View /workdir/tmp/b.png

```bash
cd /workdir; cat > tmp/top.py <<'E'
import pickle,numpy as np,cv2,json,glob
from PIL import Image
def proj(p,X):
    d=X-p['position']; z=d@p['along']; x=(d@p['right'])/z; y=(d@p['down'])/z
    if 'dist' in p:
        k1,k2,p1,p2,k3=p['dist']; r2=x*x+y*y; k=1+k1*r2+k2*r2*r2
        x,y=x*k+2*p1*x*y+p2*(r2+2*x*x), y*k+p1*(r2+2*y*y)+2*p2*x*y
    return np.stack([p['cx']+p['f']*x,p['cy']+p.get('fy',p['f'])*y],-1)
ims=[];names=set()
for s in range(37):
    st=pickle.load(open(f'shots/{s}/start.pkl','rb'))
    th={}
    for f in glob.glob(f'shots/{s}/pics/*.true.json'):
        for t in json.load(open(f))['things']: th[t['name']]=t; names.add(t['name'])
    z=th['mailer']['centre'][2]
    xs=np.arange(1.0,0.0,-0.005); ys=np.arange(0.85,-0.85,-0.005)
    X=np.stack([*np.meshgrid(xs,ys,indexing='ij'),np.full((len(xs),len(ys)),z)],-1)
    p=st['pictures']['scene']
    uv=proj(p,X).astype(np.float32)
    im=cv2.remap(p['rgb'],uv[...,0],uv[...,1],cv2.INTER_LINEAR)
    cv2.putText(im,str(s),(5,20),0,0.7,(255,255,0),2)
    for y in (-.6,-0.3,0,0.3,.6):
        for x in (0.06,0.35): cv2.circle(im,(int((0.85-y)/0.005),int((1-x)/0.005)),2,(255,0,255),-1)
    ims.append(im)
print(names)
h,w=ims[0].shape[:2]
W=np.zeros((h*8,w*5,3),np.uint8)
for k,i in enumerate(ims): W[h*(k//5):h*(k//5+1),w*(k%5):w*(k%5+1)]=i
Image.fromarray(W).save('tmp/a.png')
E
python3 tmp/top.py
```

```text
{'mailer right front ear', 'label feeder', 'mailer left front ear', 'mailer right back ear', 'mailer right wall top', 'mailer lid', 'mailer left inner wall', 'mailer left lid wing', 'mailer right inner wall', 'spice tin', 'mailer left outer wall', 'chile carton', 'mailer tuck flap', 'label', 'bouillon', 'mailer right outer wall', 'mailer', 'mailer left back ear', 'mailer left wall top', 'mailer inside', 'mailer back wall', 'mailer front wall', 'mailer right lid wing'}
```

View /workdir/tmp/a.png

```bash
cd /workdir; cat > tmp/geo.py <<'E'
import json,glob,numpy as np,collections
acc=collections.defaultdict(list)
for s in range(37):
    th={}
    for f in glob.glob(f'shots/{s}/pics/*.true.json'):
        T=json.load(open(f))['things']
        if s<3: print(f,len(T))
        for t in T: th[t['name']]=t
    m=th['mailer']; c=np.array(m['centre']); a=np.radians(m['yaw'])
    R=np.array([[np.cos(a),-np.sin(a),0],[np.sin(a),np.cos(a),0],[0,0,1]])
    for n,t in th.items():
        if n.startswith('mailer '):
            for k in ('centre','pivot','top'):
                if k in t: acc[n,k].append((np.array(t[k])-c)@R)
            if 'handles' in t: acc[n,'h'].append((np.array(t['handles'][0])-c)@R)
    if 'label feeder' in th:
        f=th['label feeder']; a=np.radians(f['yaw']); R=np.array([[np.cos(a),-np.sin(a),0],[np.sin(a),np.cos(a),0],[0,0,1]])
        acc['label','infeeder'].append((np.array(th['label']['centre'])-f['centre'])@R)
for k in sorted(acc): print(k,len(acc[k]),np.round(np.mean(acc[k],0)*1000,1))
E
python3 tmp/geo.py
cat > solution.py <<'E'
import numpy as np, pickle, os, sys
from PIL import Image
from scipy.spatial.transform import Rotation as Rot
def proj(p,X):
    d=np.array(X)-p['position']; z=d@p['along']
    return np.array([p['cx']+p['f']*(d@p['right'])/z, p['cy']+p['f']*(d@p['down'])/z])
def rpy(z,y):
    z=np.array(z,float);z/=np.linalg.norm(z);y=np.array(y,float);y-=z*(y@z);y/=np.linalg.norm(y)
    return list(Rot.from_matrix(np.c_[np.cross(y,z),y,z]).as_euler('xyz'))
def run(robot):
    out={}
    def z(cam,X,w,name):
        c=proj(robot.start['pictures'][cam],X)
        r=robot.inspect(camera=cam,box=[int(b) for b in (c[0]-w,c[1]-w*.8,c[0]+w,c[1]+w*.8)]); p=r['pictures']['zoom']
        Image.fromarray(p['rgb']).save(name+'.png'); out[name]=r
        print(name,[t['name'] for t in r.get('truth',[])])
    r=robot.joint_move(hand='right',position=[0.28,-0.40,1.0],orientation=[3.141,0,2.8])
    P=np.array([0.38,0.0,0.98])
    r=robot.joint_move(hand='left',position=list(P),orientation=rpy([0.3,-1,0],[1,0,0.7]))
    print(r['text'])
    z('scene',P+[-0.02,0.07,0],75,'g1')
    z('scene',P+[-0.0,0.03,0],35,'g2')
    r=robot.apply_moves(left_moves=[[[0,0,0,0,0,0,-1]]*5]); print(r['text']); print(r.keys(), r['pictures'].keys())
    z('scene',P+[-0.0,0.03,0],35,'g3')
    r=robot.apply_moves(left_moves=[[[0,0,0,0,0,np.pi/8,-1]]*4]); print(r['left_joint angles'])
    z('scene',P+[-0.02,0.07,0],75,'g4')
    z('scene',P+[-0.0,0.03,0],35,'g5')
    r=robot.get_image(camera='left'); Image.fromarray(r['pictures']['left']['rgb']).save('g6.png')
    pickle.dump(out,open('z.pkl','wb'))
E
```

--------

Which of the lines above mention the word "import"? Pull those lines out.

import pickle,numpy as np,cv2,json,glob
from PIL import Image
import json,glob,numpy as np,collections
import numpy as np, pickle, os, sys
from PIL import Image
from scipy.spatial.transform import Rotation as Rot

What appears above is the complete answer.